Dans la rangée d’à côté, se trouvent les serviettes de table :

Elles ravivent la poule au pot du dimanche, les œufs dans le poulailler, la chaleur des repas de famille comme un collier de perles nacrées, les soupers à la lueur des chandelles, quand les enfants sont couchés, les yeux dans les yeux, le cœur dans le cœur, le parfum de la bougie qui pétille, le champagne qui se consume, passionné.

Juste à coté, comme l’enfant dans le berceau, des bavoirs sont assoupis.

Je revois la petite fille, qui cherche à imiter sa maman, en glissant ses petits pieds dans les talons aiguilles, je sens le doudou innocent, reniflé encore plus intensément, lors du 1er jour de crèche. Ils ont servi à tous les enfants du clan ; malgré le sable écoulé dans l’autre partie du sablier, les bavoirs sont restés d’un blanc immaculé, comme la neige sur laquelle on n’a encore jamais marché, comme le lait maternel.

Ils ont les bras grands ouverts, prêt à accueillir le nouveau-né suivant.

Le chemin de table me conduit chez les locataires du dessous. 

Là, sommeillent les serviettes de bain et les gants de toilette.
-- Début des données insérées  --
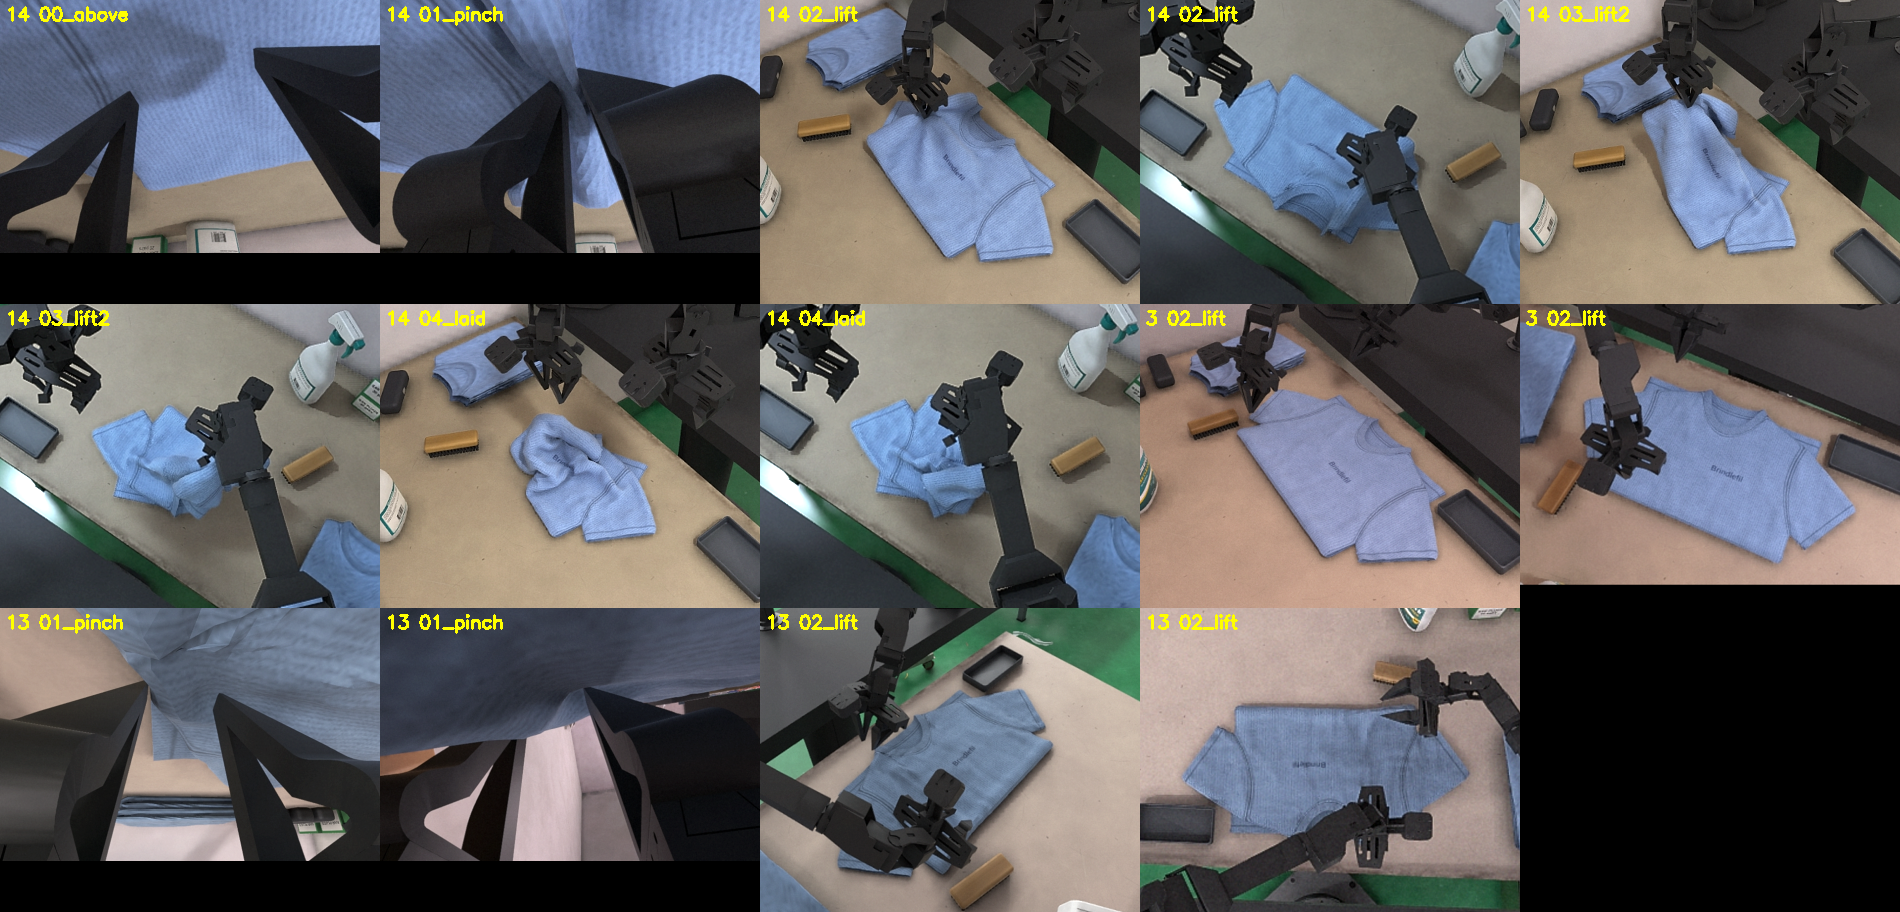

Ils ont le privilège de connaître la vérité des corps nus, les petits bourrelets qui sentent bon la glace à la vanille, les années qui se sont égrenées ; la cicatrice d’enfance qui embaume le pain d’épice, le courage du pari fièrement gagné ; les grains de beauté qui exaltent l’arôme du café fraîchement torréfié ; les matins à la campagne, pieds nus dans la rosée, le regard intense de la mère pr son bébé.

Lavande essentielle, mystérieuse et sacrée, merci d’exister.